Retorika Gus Dur sendiri, menurut Goenawan Mohamad: “adalah bagian dari perubahan suasana politik yang lahir bersama jutaan percikan demokrasi. Ia membebaskan, karena ada l’esprit dan kejenakaan di dalamnya. Tetapi humor terbagus dalam sistem politik mana pun akan datang dari bawah. Lelucon yang paling tak lucu adalah yang menertawakan mereka yang tak punya, cacat, dan lemah.”
Kembali ke ulasan ke-NU-an dan tradisinya, melalui pengajian di Gus Yus lah yang membuat saya merasakan “damai hati” dan bisa ikut serta dalam tahlilan 7 harinya Gus Dur ketika para hadirin melantunkan Burdah :
Mawla Ya Solli wa sallim da iman abadan
‘Ala habi bi ka khayril khal qi kulli himi
Ya rabbi bil mustafa balligh maqasidana
Wa-ghfir lana ma mada ya wasi’ al-karami
Huwa al-habib al-ladzi turja syafa’atuhu
Likulli haulin min al-ahwali muqtahimi
Hal kecil yang sangat saya syukuri dan menurut saya bernilai besar dalam kehidupan saya. Ritme lantunan ini sendiri adalah ritme “naik-turun”, sesuai dengan nasehat yang pernah diberikan Gus Yus dalam hidup ini, supaya berprinsip “harap-harap cemas” (takut dan berharap — “khauf dan raja”, mengkerut dan berkembang — “qabd dan bast” , “inqibad dan inbisat” kalau kata Ulil).

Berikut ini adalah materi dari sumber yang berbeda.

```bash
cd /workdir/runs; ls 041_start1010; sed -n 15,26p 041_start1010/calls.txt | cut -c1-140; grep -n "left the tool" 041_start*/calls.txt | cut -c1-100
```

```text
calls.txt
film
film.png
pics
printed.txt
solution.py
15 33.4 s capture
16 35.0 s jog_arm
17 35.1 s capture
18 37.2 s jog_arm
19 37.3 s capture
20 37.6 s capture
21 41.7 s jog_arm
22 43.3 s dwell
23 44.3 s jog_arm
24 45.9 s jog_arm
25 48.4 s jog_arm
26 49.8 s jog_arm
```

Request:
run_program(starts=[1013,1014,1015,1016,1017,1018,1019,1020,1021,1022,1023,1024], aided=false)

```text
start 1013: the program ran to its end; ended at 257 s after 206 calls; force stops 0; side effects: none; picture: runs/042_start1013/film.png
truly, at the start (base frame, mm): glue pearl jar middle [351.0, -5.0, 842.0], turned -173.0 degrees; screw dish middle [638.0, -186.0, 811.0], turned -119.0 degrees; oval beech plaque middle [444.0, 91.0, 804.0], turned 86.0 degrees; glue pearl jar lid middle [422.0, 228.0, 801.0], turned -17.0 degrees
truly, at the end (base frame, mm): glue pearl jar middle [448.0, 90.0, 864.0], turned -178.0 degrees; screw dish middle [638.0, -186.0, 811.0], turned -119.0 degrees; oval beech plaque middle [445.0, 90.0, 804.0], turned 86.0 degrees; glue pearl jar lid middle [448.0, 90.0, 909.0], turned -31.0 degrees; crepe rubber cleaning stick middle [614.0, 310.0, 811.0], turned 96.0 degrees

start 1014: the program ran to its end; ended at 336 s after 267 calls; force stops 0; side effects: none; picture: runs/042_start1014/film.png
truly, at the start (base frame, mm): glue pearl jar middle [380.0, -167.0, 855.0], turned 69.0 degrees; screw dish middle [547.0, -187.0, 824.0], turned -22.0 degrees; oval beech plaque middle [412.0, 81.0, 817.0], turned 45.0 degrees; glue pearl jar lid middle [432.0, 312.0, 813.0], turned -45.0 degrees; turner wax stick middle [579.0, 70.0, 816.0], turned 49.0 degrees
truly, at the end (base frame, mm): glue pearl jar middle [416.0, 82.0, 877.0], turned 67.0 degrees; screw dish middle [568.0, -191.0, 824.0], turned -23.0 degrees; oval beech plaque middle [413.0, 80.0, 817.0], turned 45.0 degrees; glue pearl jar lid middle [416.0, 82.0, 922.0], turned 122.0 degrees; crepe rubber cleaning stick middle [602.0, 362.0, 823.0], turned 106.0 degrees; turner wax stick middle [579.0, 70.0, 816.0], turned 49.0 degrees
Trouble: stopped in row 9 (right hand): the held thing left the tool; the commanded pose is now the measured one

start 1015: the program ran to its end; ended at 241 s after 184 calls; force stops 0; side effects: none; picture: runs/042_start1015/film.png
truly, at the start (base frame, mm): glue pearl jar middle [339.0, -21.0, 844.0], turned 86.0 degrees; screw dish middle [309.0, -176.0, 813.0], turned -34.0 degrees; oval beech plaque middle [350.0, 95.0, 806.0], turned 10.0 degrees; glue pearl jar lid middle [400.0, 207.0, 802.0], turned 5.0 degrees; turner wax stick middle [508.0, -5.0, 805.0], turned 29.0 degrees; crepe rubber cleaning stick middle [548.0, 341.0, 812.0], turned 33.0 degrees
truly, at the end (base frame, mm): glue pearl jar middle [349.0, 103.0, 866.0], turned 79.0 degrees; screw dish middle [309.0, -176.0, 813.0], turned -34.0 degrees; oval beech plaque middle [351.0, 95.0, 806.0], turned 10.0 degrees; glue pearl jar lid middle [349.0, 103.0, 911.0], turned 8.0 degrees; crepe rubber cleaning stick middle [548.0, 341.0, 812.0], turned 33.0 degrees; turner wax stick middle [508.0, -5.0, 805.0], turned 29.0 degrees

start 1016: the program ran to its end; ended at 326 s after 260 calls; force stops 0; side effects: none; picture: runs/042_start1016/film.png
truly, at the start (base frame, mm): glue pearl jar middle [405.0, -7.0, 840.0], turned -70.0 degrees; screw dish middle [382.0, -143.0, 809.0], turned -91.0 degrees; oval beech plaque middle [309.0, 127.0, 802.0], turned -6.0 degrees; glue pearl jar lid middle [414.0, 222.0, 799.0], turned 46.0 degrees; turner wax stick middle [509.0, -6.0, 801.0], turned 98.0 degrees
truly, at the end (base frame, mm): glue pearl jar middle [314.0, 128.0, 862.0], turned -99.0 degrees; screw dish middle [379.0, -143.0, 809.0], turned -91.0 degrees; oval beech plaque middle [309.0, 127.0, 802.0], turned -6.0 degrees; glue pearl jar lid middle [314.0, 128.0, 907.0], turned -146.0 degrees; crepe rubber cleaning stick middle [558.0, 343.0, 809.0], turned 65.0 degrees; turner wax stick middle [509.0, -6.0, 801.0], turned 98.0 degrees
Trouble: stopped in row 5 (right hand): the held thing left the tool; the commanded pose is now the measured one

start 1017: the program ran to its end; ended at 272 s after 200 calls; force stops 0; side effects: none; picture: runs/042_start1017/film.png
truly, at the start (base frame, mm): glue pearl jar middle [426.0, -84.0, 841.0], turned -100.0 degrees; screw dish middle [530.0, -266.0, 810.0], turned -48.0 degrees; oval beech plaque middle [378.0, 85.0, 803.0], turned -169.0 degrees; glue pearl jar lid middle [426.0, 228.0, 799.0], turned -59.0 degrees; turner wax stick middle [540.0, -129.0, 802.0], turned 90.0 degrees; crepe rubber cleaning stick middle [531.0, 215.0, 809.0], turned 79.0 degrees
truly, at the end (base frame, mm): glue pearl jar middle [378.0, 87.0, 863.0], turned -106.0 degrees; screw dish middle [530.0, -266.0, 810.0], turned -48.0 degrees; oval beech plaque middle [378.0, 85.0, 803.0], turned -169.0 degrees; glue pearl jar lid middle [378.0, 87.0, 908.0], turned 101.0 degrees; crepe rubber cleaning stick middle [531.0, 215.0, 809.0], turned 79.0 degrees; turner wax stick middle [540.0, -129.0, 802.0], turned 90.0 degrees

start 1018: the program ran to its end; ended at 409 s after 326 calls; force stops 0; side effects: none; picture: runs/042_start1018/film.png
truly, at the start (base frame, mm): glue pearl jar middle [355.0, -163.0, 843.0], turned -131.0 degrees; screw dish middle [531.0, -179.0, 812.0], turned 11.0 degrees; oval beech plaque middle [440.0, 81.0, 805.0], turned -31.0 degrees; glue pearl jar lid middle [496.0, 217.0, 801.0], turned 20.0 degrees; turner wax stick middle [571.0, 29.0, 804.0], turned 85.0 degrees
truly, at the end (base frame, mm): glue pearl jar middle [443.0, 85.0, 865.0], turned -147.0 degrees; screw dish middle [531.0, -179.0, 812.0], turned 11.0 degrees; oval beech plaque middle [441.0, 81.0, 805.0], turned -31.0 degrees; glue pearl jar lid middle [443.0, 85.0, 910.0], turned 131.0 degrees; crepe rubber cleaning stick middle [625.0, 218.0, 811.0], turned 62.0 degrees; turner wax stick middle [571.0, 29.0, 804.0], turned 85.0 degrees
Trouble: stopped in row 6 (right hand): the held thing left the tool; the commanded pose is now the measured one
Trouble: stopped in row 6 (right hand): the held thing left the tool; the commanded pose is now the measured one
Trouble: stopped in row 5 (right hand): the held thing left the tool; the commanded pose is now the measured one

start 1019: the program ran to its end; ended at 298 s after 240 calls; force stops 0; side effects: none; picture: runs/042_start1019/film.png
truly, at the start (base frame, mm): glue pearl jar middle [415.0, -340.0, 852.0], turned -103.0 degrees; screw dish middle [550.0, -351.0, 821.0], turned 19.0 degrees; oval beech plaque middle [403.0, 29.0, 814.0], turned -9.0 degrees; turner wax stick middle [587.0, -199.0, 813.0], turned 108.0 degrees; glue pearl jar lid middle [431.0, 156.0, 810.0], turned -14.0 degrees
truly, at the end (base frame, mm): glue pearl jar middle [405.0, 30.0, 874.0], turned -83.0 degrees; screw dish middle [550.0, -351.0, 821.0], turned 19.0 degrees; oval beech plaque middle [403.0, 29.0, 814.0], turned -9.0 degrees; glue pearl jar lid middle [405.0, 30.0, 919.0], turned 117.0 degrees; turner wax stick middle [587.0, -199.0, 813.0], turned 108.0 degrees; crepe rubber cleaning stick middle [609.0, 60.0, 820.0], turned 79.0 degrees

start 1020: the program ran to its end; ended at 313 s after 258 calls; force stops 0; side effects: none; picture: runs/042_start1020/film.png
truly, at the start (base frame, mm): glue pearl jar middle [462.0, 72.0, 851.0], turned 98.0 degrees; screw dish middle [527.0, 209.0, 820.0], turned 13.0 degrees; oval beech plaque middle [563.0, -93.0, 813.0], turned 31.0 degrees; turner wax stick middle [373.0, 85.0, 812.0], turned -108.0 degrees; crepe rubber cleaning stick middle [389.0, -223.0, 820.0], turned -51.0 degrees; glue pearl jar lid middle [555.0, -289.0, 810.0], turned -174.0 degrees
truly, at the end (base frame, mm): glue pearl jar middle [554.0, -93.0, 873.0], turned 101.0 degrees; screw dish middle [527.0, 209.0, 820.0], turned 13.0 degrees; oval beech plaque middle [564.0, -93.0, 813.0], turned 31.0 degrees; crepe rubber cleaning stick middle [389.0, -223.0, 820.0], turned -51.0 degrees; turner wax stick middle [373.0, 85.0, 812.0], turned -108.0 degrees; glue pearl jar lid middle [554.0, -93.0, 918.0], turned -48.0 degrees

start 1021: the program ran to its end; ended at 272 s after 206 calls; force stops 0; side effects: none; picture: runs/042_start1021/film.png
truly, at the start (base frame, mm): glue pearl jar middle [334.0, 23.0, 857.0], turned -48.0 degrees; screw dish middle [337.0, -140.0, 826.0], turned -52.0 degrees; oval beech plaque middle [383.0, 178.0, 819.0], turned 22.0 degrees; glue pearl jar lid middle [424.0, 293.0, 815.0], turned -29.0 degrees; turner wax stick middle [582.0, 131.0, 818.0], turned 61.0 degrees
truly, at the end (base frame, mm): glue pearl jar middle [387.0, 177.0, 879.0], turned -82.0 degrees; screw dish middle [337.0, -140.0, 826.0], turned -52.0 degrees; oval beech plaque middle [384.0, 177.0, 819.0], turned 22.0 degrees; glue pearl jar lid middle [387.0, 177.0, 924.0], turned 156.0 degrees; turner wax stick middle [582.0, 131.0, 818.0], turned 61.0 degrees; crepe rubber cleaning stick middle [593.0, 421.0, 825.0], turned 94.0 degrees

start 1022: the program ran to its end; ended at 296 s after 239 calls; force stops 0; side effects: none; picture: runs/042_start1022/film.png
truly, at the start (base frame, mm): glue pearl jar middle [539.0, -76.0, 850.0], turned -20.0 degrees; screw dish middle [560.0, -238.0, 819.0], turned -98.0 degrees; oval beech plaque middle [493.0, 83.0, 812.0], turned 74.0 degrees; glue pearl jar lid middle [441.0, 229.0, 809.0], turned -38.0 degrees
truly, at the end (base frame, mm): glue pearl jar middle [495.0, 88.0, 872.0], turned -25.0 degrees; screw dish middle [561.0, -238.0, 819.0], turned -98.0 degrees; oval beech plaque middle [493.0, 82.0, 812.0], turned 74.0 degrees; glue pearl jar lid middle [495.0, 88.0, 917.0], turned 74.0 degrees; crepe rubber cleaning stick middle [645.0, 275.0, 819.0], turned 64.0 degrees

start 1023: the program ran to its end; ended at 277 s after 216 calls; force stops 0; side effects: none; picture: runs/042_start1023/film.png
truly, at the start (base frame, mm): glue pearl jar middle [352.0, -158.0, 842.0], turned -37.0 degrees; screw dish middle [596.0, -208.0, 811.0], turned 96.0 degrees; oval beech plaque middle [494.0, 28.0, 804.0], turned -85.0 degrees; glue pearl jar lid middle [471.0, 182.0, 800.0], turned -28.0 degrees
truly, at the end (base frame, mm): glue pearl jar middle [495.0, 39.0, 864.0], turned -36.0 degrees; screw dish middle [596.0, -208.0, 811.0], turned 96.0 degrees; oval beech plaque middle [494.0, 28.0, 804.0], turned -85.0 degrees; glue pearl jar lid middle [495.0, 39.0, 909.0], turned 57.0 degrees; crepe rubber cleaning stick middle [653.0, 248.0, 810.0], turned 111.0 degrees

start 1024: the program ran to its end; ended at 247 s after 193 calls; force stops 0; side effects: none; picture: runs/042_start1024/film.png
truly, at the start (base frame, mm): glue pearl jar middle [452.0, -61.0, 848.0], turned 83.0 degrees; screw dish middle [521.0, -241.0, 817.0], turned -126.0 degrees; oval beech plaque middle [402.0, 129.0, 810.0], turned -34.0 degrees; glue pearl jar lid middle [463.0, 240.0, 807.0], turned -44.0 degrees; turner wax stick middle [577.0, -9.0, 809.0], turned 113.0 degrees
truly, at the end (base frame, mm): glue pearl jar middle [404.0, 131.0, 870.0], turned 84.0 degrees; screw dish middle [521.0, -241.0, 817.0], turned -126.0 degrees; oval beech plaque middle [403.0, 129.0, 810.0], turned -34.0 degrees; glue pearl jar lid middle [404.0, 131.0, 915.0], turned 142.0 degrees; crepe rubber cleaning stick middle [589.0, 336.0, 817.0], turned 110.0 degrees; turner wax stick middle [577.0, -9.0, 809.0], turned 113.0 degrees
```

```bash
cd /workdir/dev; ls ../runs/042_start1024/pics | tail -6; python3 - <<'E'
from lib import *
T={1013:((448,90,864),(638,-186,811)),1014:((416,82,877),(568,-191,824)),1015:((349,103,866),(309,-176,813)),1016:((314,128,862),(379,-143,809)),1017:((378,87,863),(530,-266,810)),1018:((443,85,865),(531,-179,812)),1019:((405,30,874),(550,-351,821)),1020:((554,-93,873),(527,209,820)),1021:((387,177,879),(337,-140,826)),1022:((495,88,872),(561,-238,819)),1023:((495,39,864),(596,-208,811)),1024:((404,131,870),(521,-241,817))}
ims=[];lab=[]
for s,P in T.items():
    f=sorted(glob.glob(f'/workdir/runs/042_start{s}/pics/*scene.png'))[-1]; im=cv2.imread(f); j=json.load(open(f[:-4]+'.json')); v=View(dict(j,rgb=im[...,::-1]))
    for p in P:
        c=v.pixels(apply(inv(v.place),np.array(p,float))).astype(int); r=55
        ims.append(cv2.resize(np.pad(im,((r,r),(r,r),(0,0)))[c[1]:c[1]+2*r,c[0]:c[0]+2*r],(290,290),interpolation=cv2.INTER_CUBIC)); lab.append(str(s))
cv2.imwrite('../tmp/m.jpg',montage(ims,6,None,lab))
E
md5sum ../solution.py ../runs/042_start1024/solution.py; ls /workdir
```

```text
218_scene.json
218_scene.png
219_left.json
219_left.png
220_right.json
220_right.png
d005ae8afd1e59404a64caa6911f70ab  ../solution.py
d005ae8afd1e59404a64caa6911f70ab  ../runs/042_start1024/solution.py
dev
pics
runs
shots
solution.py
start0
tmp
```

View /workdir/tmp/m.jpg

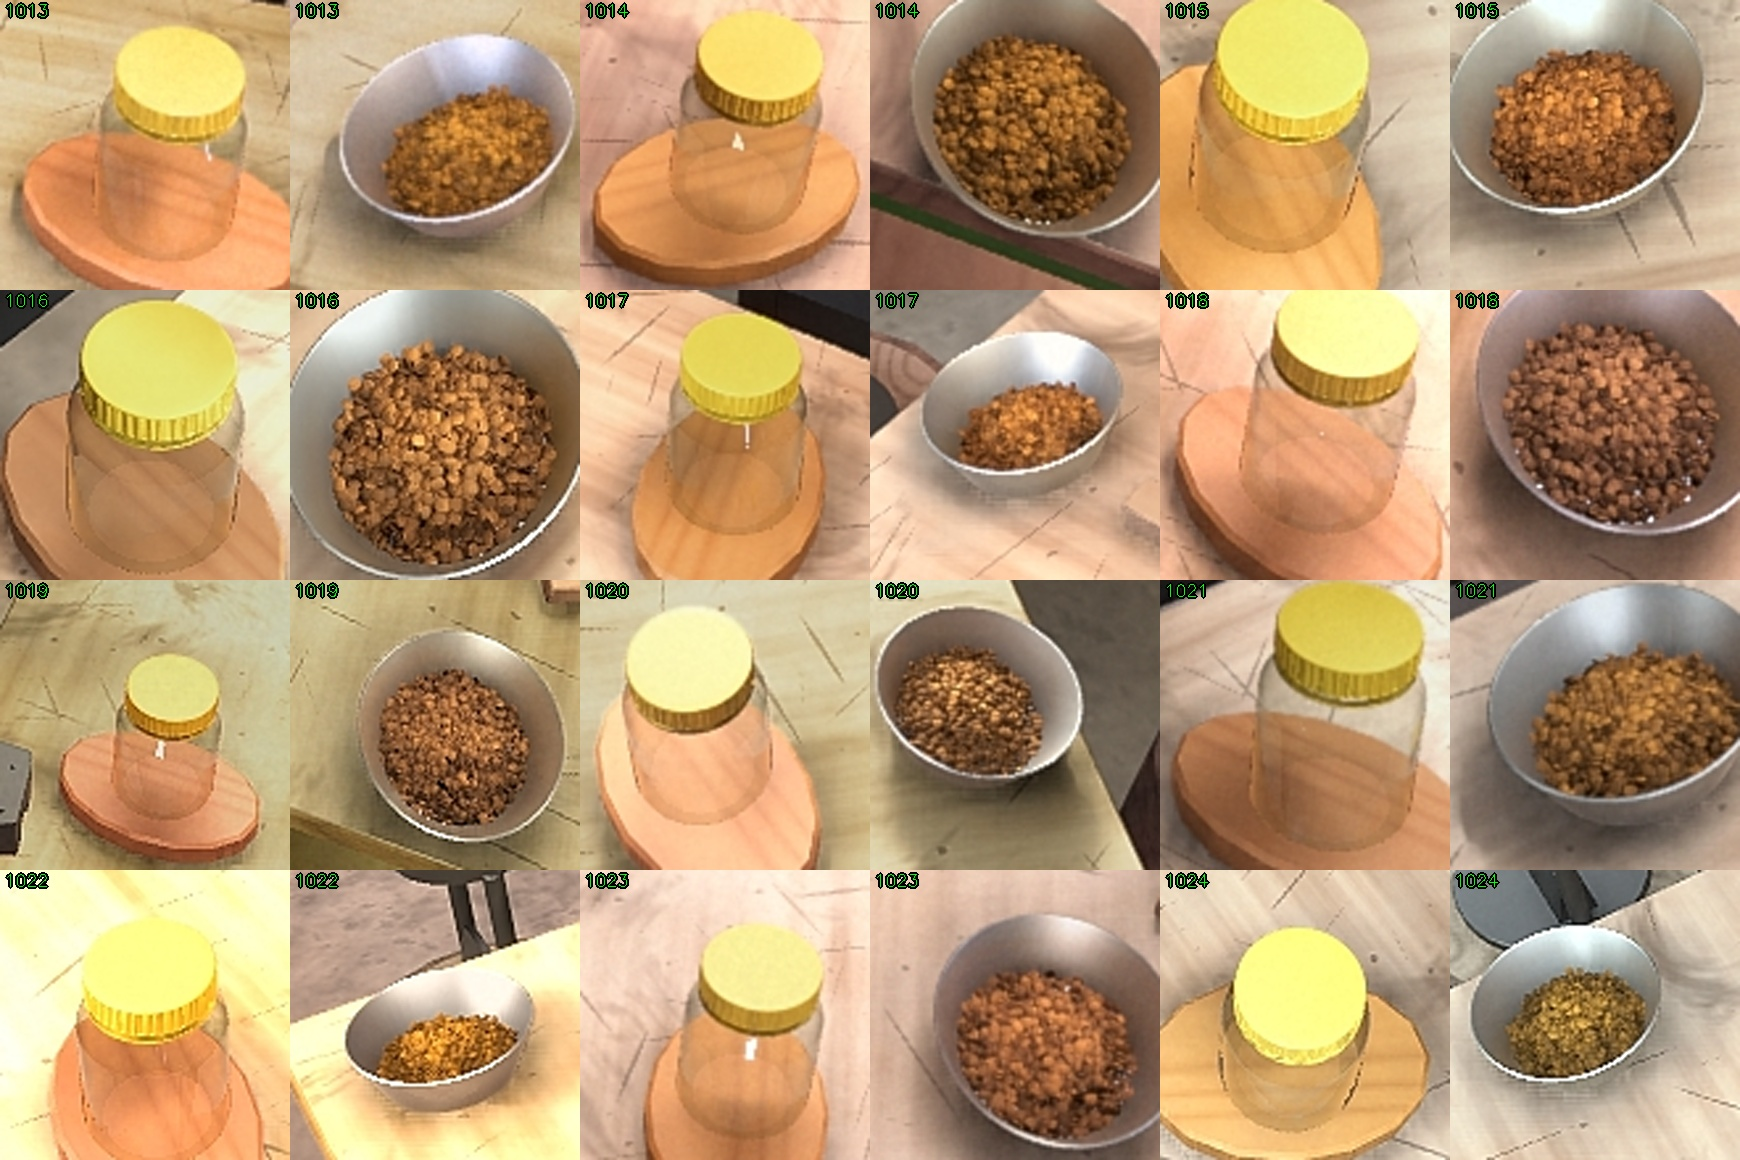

Juga jangan ditanya, bagaimana nikmatnya hidup ketika kebiasaan saat pulang dari Jumatan di kota kecil saya, ketika semua jamaah bersenandung ringan (padahal berfilosofi tinggi):
Ilahilastulil firdausi ahla
Fala aqwa ‘ala naril jahimi
Fahabli taubatawaghfir dzunubi
Fainnaka ghofirudzambil ‘adzimi
(Wahai Tuhanku…Aku bukanlah orang yang pantas masuk surga. Tetapi, aku juga tidak kuat dengan api neraka. Karena itu, berikan kepadaku kemampuan bertaubat dan ampuni dosa-dosaku Karena hanya Engkaulah yang dapat memberikan maaf atas dosa-dosa yang besar). Munajat ini lah saya lihat sering ditampilkan di tv-tv nasional pada saat wafatnya Gus Dur (dan yang melantunkan adalah Gus Dur).
Selamat jalan Gus Dur. Kami semua kehilangan.